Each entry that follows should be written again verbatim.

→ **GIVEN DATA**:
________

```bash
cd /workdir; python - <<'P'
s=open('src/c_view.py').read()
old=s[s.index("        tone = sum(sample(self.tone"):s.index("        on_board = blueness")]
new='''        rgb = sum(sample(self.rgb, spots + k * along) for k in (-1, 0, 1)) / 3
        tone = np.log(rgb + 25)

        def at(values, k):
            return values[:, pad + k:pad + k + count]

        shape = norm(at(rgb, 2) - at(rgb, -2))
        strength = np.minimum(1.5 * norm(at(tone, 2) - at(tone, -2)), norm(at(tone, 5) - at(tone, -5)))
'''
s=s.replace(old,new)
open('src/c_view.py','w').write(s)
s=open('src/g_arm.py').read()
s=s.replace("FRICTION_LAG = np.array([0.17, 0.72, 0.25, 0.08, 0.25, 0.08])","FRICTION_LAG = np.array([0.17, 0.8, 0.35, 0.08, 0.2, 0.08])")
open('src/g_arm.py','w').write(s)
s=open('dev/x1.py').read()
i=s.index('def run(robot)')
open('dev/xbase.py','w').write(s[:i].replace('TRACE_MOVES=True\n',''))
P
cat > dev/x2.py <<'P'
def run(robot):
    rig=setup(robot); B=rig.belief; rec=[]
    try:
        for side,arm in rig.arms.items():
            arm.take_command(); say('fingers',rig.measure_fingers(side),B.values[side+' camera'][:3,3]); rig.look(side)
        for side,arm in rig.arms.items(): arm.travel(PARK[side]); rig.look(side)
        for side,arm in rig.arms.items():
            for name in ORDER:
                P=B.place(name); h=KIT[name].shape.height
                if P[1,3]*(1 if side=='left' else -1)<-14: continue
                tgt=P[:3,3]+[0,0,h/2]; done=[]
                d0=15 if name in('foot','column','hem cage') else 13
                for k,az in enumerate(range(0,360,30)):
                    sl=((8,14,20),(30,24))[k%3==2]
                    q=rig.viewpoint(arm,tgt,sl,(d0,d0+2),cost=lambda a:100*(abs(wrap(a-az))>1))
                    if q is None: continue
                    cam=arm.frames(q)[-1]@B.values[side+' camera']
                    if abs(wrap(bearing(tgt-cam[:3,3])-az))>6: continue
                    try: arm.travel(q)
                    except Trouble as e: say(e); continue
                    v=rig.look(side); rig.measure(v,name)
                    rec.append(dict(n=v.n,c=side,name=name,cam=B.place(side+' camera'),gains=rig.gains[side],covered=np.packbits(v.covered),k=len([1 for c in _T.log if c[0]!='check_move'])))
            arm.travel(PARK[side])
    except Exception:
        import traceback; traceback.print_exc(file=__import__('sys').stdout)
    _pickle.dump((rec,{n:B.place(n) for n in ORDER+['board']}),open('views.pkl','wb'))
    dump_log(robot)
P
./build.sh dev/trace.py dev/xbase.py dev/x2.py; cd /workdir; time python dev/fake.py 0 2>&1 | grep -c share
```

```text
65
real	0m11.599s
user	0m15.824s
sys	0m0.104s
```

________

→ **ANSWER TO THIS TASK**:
```bash
cd /workdir; python - <<'P'
s=open('src/c_view.py').read()
old=s[s.index("        tone = sum(sample(self.tone"):s.index("        on_board = blueness")]
new='''        rgb = sum(sample(self.rgb, spots + k * along) for k in (-1, 0, 1)) / 3
        tone = np.log(rgb + 25)

        def at(values, k):
            return values[:, pad + k:pad + k + count]

        shape = norm(at(rgb, 2) - at(rgb, -2))
        strength = np.minimum(1.5 * norm(at(tone, 2) - at(tone, -2)), norm(at(tone, 5) - at(tone, -5)))
'''
s=s.replace(old,new)
open('src/c_view.py','w').write(s)
s=open('src/g_arm.py').read()
s=s.replace("FRICTION_LAG = np.array([0.17, 0.72, 0.25, 0.08, 0.25, 0.08])","FRICTION_LAG = np.array([0.17, 0.8, 0.35, 0.08, 0.2, 0.08])")
open('src/g_arm.py','w').write(s)
s=open('dev/x1.py').read()
i=s.index('def run(robot)')
open('dev/xbase.py','w').write(s[:i].replace('TRACE_MOVES=True\n',''))
P
cat > dev/x2.py <<'P'
def run(robot):
    rig=setup(robot); B=rig.belief; rec=[]
    try:
        for side,arm in rig.arms.items():
            arm.take_command(); say('fingers',rig.measure_fingers(side),B.values[side+' camera'][:3,3]); rig.look(side)
        for side,arm in rig.arms.items(): arm.travel(PARK[side]); rig.look(side)
        for side,arm in rig.arms.items():
            for name in ORDER:
                P=B.place(name); h=KIT[name].shape.height
                if P[1,3]*(1 if side=='left' else -1)<-14: continue
                tgt=P[:3,3]+[0,0,h/2]; done=[]
                d0=15 if name in('foot','column','hem cage') else 13
                for k,az in enumerate(range(0,360,30)):
                    sl=((8,14,20),(30,24))[k%3==2]
                    q=rig.viewpoint(arm,tgt,sl,(d0,d0+2),cost=lambda a:100*(abs(wrap(a-az))>1))
                    if q is None: continue
                    cam=arm.frames(q)[-1]@B.values[side+' camera']
                    if abs(wrap(bearing(tgt-cam[:3,3])-az))>6: continue
                    try: arm.travel(q)
                    except Trouble as e: say(e); continue
                    v=rig.look(side); rig.measure(v,name)
                    rec.append(dict(n=v.n,c=side,name=name,cam=B.place(side+' camera'),gains=rig.gains[side],covered=np.packbits(v.covered),k=len([1 for c in _T.log if c[0]!='check_move'])))
            arm.travel(PARK[side])
    except Exception:
        import traceback; traceback.print_exc(file=__import__('sys').stdout)
    _pickle.dump((rec,{n:B.place(n) for n in ORDER+['board']}),open('views.pkl','wb'))
    dump_log(robot)
P
./build.sh dev/trace.py dev/xbase.py dev/x2.py; cd /workdir; time python dev/fake.py 0 2>&1 | grep -c share
```

```text
65
real	0m11.599s
user	0m15.824s
sys	0m0.104s
```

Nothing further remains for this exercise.